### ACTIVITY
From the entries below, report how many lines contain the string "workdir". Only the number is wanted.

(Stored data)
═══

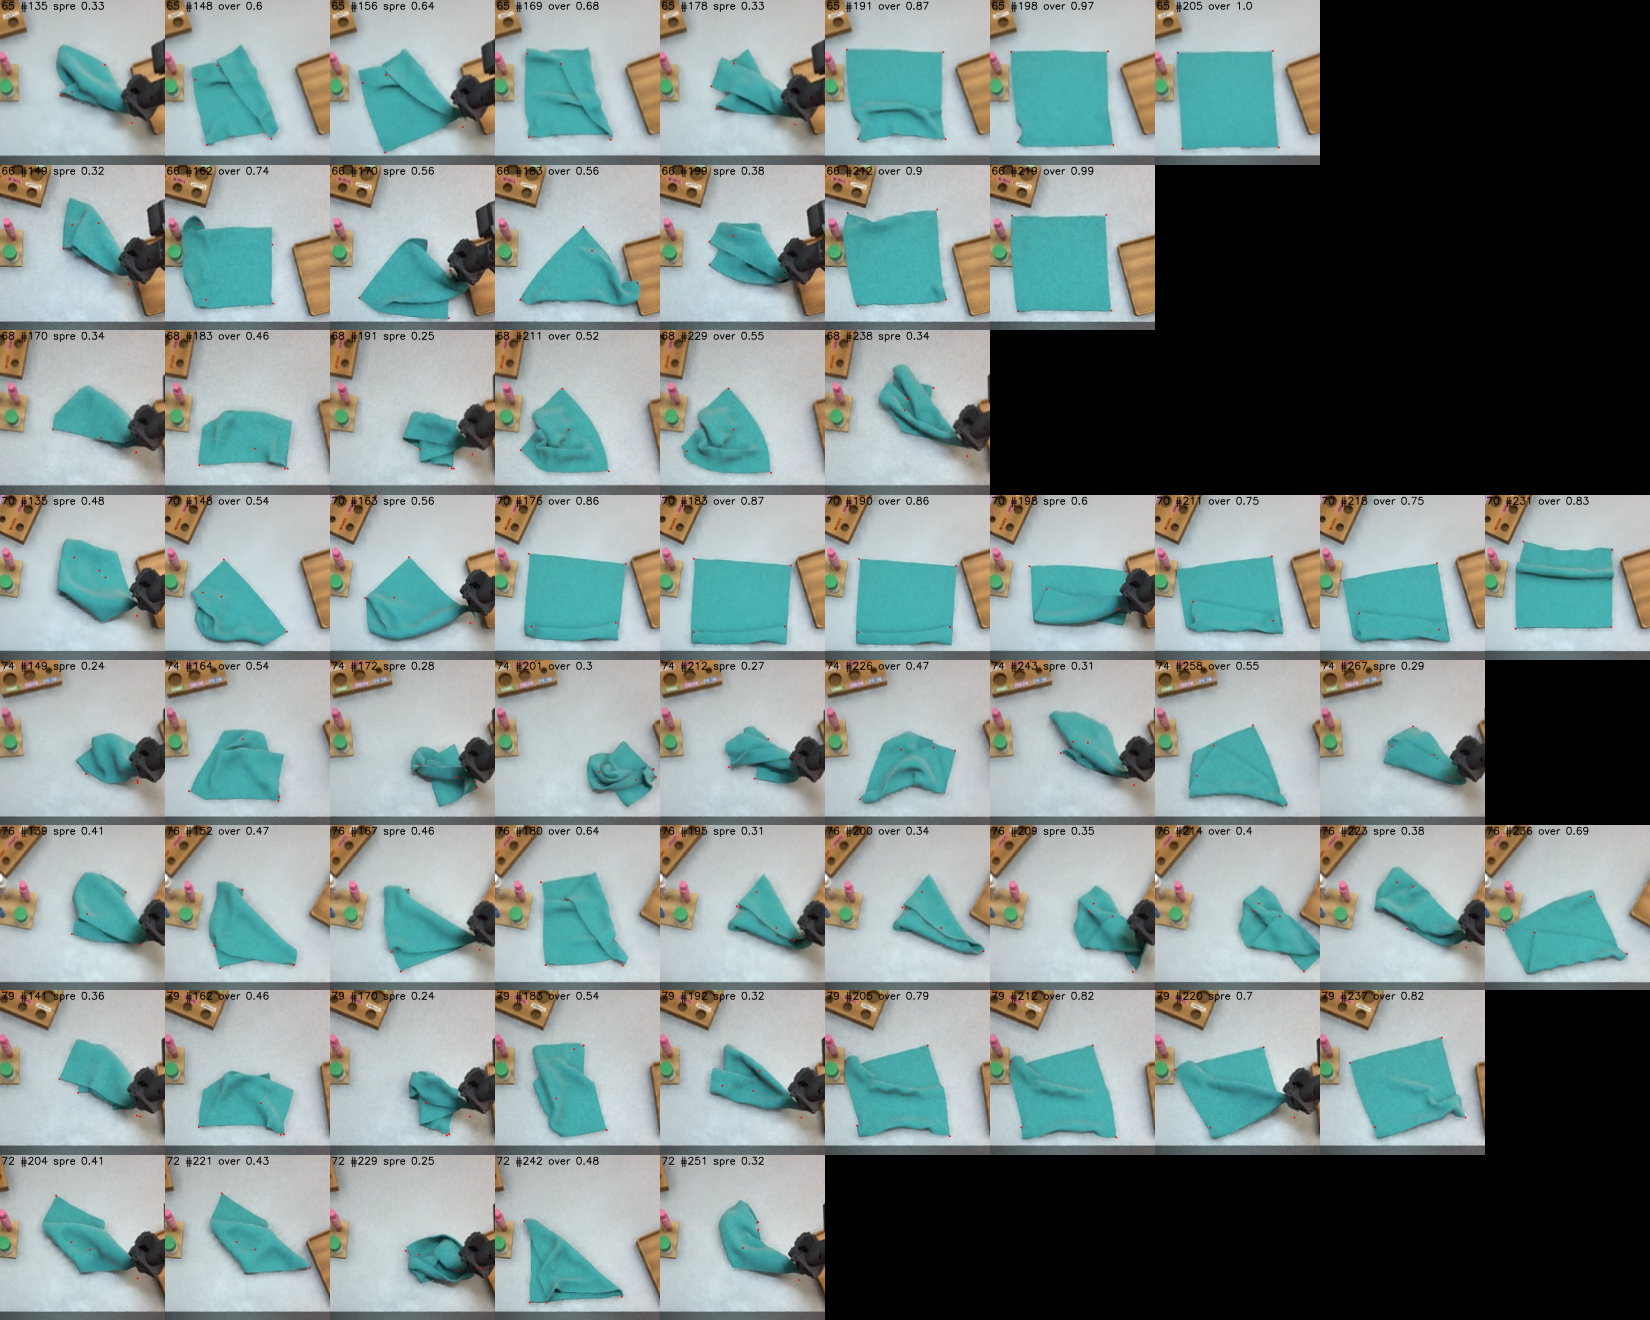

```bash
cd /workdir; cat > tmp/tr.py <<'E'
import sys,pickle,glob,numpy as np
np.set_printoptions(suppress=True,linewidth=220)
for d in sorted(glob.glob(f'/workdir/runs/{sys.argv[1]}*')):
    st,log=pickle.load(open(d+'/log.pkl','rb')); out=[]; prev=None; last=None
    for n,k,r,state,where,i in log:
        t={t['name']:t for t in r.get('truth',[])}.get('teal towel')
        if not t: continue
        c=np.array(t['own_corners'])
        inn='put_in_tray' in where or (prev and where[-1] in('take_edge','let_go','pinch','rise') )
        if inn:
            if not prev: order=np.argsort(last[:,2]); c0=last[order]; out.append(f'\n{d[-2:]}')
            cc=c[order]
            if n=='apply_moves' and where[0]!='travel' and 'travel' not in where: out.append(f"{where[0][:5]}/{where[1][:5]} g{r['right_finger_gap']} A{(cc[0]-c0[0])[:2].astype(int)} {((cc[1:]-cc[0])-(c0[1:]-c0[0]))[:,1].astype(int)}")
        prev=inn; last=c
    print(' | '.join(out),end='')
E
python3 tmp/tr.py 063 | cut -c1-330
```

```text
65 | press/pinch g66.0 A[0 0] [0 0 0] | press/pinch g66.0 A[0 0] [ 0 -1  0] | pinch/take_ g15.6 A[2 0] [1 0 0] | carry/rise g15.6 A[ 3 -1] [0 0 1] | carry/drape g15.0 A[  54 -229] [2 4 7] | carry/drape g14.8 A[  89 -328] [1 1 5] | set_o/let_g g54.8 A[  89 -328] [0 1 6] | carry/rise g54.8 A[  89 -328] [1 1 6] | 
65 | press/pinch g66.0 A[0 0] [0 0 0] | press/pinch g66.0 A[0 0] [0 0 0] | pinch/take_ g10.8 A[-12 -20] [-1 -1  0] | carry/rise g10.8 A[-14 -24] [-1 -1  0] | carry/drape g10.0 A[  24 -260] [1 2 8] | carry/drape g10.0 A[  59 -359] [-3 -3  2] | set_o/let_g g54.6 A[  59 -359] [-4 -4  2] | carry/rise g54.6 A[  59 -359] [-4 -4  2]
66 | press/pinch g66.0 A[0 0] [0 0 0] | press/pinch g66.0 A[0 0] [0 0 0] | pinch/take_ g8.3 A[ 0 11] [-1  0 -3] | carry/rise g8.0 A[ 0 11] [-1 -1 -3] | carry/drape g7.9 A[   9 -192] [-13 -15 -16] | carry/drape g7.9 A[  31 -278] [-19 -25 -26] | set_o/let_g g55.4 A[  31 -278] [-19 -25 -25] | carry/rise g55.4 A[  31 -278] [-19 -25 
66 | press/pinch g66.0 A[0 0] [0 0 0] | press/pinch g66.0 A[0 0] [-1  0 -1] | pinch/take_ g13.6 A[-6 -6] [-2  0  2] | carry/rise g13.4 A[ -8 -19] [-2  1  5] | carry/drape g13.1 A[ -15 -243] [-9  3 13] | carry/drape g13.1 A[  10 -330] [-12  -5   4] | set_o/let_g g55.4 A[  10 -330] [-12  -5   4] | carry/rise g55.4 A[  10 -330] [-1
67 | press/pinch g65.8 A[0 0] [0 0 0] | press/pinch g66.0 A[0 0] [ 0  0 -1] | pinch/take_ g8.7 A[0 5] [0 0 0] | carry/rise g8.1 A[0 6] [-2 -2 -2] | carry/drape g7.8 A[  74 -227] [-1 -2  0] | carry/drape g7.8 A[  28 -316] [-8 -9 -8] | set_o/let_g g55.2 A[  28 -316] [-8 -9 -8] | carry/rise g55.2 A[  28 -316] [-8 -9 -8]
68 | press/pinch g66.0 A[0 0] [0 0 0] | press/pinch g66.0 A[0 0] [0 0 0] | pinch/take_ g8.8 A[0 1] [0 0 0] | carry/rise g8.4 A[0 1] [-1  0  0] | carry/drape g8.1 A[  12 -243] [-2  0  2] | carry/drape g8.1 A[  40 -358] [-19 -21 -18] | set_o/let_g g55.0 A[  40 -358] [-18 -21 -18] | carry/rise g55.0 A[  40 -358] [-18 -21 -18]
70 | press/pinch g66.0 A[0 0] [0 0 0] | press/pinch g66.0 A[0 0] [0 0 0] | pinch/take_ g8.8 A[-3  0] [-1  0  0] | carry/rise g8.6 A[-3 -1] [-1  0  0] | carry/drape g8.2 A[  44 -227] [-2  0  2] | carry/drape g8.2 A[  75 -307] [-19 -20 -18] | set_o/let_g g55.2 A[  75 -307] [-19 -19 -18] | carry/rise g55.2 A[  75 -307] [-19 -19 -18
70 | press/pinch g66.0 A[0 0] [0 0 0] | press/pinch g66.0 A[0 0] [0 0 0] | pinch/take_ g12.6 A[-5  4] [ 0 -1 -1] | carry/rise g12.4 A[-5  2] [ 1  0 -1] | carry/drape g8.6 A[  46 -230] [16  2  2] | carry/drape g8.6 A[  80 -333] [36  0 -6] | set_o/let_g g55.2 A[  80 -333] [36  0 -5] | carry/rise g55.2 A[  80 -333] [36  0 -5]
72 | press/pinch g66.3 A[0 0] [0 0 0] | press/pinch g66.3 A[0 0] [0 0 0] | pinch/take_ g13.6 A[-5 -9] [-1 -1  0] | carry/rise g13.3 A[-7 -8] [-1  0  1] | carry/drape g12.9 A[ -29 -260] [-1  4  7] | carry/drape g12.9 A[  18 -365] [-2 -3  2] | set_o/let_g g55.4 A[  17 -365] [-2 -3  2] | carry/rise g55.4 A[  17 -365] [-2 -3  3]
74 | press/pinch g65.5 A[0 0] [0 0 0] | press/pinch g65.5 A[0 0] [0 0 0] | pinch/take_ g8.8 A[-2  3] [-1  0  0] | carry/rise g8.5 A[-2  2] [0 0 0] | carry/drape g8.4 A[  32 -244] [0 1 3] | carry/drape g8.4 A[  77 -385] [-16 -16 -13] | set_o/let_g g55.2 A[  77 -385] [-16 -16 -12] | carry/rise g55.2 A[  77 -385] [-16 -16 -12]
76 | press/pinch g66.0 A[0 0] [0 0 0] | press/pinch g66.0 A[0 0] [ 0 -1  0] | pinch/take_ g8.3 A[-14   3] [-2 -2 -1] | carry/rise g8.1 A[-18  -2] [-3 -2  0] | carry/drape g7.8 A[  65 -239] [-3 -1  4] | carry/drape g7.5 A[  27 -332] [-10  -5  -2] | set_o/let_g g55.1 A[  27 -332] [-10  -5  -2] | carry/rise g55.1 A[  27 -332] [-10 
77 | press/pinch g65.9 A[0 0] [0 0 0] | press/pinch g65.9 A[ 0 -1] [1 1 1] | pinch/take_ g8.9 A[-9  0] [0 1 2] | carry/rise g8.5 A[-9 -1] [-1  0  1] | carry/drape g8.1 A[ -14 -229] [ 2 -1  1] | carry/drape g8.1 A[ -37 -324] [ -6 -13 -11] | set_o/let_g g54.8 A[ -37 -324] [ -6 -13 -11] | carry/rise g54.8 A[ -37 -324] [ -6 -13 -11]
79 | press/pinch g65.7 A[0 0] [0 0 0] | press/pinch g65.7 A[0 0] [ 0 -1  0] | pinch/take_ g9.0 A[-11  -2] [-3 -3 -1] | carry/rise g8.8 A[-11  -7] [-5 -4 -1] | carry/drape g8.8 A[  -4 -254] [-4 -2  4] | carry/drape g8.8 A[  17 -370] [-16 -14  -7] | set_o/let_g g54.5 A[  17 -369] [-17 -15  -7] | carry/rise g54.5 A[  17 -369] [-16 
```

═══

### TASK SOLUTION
2